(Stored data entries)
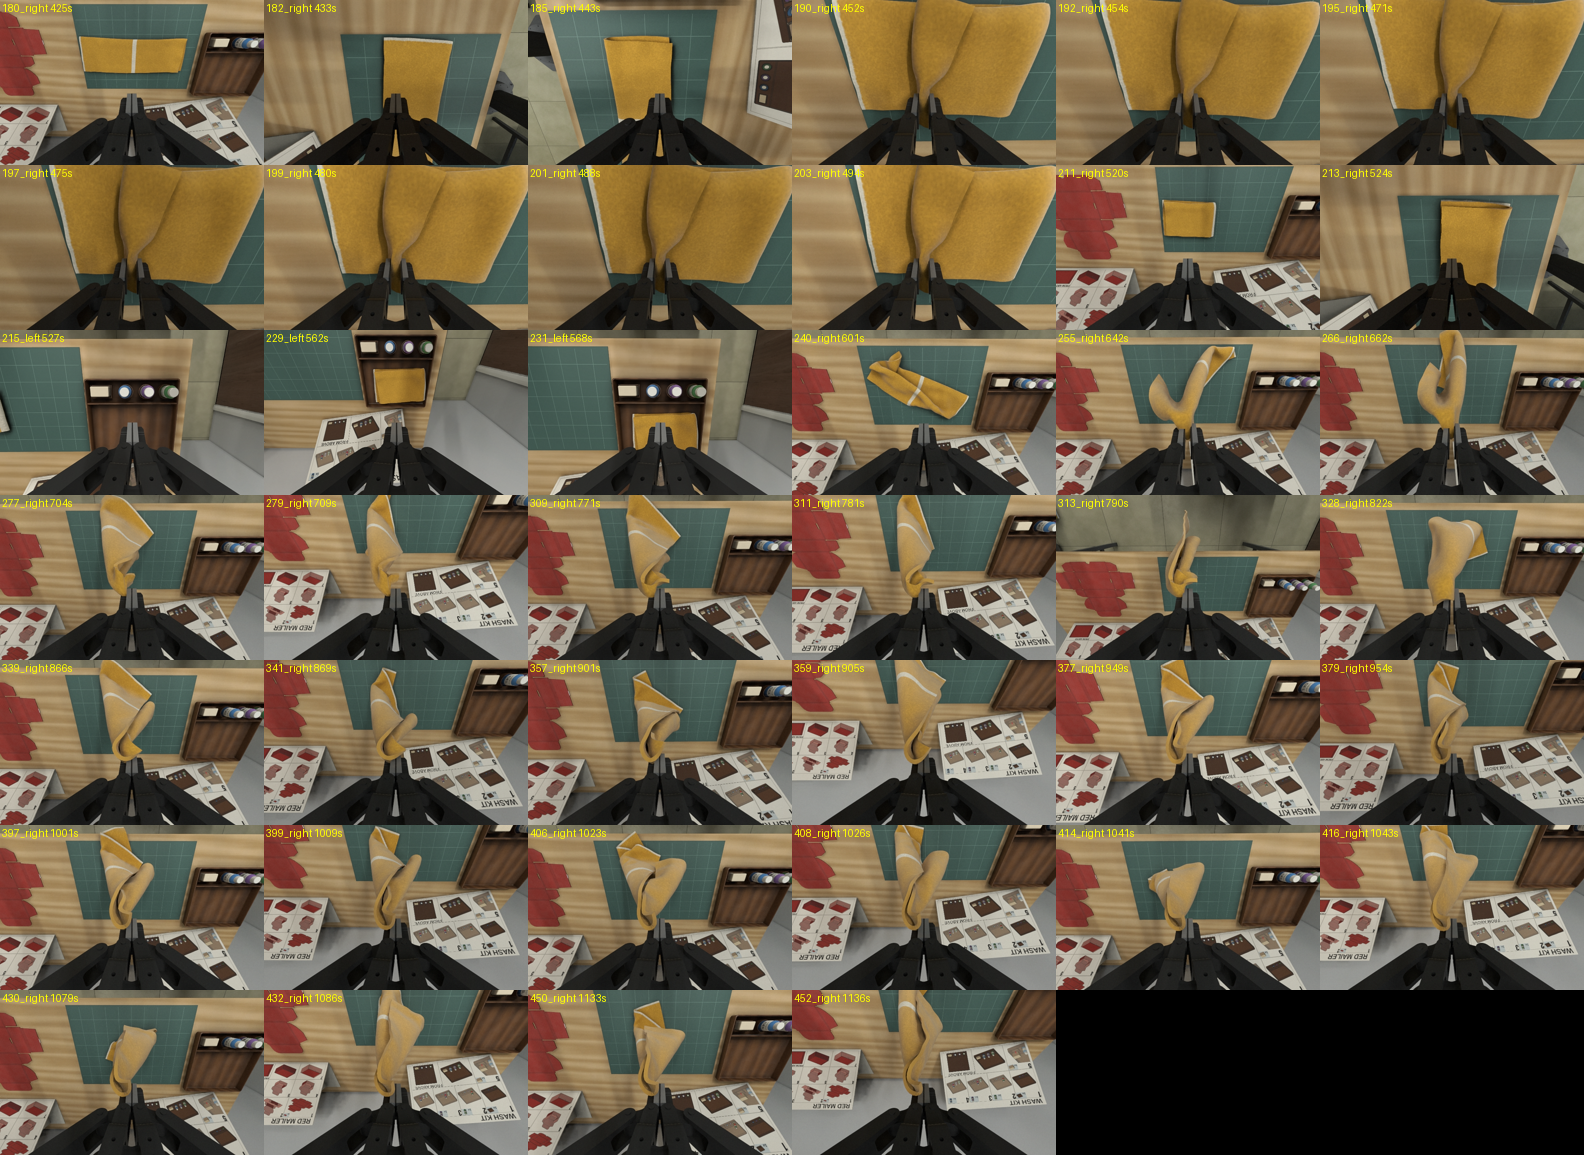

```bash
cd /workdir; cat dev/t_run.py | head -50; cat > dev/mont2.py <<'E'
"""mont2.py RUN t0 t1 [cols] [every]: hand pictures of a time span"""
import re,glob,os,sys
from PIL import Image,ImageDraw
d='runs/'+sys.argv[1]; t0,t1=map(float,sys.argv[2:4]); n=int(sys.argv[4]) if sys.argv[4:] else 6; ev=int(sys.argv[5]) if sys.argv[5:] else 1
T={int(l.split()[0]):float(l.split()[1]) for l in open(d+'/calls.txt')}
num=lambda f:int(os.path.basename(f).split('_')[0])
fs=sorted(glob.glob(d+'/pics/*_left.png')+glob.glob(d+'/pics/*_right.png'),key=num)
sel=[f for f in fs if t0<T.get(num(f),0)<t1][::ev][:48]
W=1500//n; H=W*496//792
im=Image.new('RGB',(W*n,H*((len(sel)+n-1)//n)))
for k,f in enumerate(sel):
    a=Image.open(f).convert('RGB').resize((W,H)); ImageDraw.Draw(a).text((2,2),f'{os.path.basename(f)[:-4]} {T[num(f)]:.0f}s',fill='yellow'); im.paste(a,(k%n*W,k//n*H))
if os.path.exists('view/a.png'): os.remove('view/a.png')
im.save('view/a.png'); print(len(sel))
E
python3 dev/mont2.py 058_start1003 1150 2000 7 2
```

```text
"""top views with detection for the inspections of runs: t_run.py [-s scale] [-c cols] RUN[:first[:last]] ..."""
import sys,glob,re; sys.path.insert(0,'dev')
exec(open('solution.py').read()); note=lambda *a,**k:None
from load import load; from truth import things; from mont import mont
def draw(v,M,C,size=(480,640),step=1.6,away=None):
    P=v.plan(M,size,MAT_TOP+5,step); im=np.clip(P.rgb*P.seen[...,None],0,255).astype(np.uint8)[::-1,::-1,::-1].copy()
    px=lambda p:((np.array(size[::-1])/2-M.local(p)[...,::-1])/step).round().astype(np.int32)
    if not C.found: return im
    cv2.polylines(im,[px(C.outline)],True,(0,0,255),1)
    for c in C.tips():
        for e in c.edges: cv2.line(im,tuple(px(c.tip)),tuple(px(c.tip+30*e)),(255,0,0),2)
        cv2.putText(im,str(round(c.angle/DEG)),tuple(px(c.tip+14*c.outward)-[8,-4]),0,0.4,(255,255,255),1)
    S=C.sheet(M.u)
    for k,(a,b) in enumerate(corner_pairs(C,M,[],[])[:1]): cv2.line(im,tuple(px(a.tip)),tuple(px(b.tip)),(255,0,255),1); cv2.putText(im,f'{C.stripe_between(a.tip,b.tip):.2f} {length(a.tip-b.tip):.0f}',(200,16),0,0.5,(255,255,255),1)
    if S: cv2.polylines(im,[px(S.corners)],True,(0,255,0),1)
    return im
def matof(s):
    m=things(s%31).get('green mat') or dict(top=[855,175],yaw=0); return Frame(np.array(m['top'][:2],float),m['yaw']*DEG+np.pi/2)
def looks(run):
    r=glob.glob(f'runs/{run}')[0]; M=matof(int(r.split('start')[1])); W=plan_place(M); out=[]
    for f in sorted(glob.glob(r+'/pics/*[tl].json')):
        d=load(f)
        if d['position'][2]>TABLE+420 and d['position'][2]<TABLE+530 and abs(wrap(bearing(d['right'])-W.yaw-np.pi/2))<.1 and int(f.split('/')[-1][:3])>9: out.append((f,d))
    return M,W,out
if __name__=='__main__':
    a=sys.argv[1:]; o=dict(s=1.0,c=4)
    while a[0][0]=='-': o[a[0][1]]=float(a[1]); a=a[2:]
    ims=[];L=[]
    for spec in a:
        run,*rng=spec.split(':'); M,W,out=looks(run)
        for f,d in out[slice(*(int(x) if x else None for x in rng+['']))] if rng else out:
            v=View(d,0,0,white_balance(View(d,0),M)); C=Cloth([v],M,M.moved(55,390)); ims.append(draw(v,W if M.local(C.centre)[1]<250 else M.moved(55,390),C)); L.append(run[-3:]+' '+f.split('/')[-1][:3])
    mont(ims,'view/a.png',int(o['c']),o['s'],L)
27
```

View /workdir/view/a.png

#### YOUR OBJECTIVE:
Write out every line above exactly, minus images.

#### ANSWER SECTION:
```bash
cd /workdir; cat dev/t_run.py | head -50; cat > dev/mont2.py <<'E'
"""mont2.py RUN t0 t1 [cols] [every]: hand pictures of a time span"""
import re,glob,os,sys
from PIL import Image,ImageDraw
d='runs/'+sys.argv[1]; t0,t1=map(float,sys.argv[2:4]); n=int(sys.argv[4]) if sys.argv[4:] else 6; ev=int(sys.argv[5]) if sys.argv[5:] else 1
T={int(l.split()[0]):float(l.split()[1]) for l in open(d+'/calls.txt')}
num=lambda f:int(os.path.basename(f).split('_')[0])
fs=sorted(glob.glob(d+'/pics/*_left.png')+glob.glob(d+'/pics/*_right.png'),key=num)
sel=[f for f in fs if t0<T.get(num(f),0)<t1][::ev][:48]
W=1500//n; H=W*496//792
im=Image.new('RGB',(W*n,H*((len(sel)+n-1)//n)))
for k,f in enumerate(sel):
    a=Image.open(f).convert('RGB').resize((W,H)); ImageDraw.Draw(a).text((2,2),f'{os.path.basename(f)[:-4]} {T[num(f)]:.0f}s',fill='yellow'); im.paste(a,(k%n*W,k//n*H))
if os.path.exists('view/a.png'): os.remove('view/a.png')
im.save('view/a.png'); print(len(sel))
E
python3 dev/mont2.py 058_start1003 1150 2000 7 2
```

```text
"""top views with detection for the inspections of runs: t_run.py [-s scale] [-c cols] RUN[:first[:last]] ..."""
import sys,glob,re; sys.path.insert(0,'dev')
exec(open('solution.py').read()); note=lambda *a,**k:None
from load import load; from truth import things; from mont import mont
def draw(v,M,C,size=(480,640),step=1.6,away=None):
    P=v.plan(M,size,MAT_TOP+5,step); im=np.clip(P.rgb*P.seen[...,None],0,255).astype(np.uint8)[::-1,::-1,::-1].copy()
    px=lambda p:((np.array(size[::-1])/2-M.local(p)[...,::-1])/step).round().astype(np.int32)
    if not C.found: return im
    cv2.polylines(im,[px(C.outline)],True,(0,0,255),1)
    for c in C.tips():
        for e in c.edges: cv2.line(im,tuple(px(c.tip)),tuple(px(c.tip+30*e)),(255,0,0),2)
        cv2.putText(im,str(round(c.angle/DEG)),tuple(px(c.tip+14*c.outward)-[8,-4]),0,0.4,(255,255,255),1)
    S=C.sheet(M.u)
    for k,(a,b) in enumerate(corner_pairs(C,M,[],[])[:1]): cv2.line(im,tuple(px(a.tip)),tuple(px(b.tip)),(255,0,255),1); cv2.putText(im,f'{C.stripe_between(a.tip,b.tip):.2f} {length(a.tip-b.tip):.0f}',(200,16),0,0.5,(255,255,255),1)
    if S: cv2.polylines(im,[px(S.corners)],True,(0,255,0),1)
    return im
def matof(s):
    m=things(s%31).get('green mat') or dict(top=[855,175],yaw=0); return Frame(np.array(m['top'][:2],float),m['yaw']*DEG+np.pi/2)
def looks(run):
    r=glob.glob(f'runs/{run}')[0]; M=matof(int(r.split('start')[1])); W=plan_place(M); out=[]
    for f in sorted(glob.glob(r+'/pics/*[tl].json')):
        d=load(f)
        if d['position'][2]>TABLE+420 and d['position'][2]<TABLE+530 and abs(wrap(bearing(d['right'])-W.yaw-np.pi/2))<.1 and int(f.split('/')[-1][:3])>9: out.append((f,d))
    return M,W,out
if __name__=='__main__':
    a=sys.argv[1:]; o=dict(s=1.0,c=4)
    while a[0][0]=='-': o[a[0][1]]=float(a[1]); a=a[2:]
    ims=[];L=[]
    for spec in a:
        run,*rng=spec.split(':'); M,W,out=looks(run)
        for f,d in out[slice(*(int(x) if x else None for x in rng+['']))] if rng else out:
            v=View(d,0,0,white_balance(View(d,0),M)); C=Cloth([v],M,M.moved(55,390)); ims.append(draw(v,W if M.local(C.centre)[1]<250 else M.moved(55,390),C)); L.append(run[-3:]+' '+f.split('/')[-1][:3])
    mont(ims,'view/a.png',int(o['c']),o['s'],L)
27
```

View /workdir/view/a.png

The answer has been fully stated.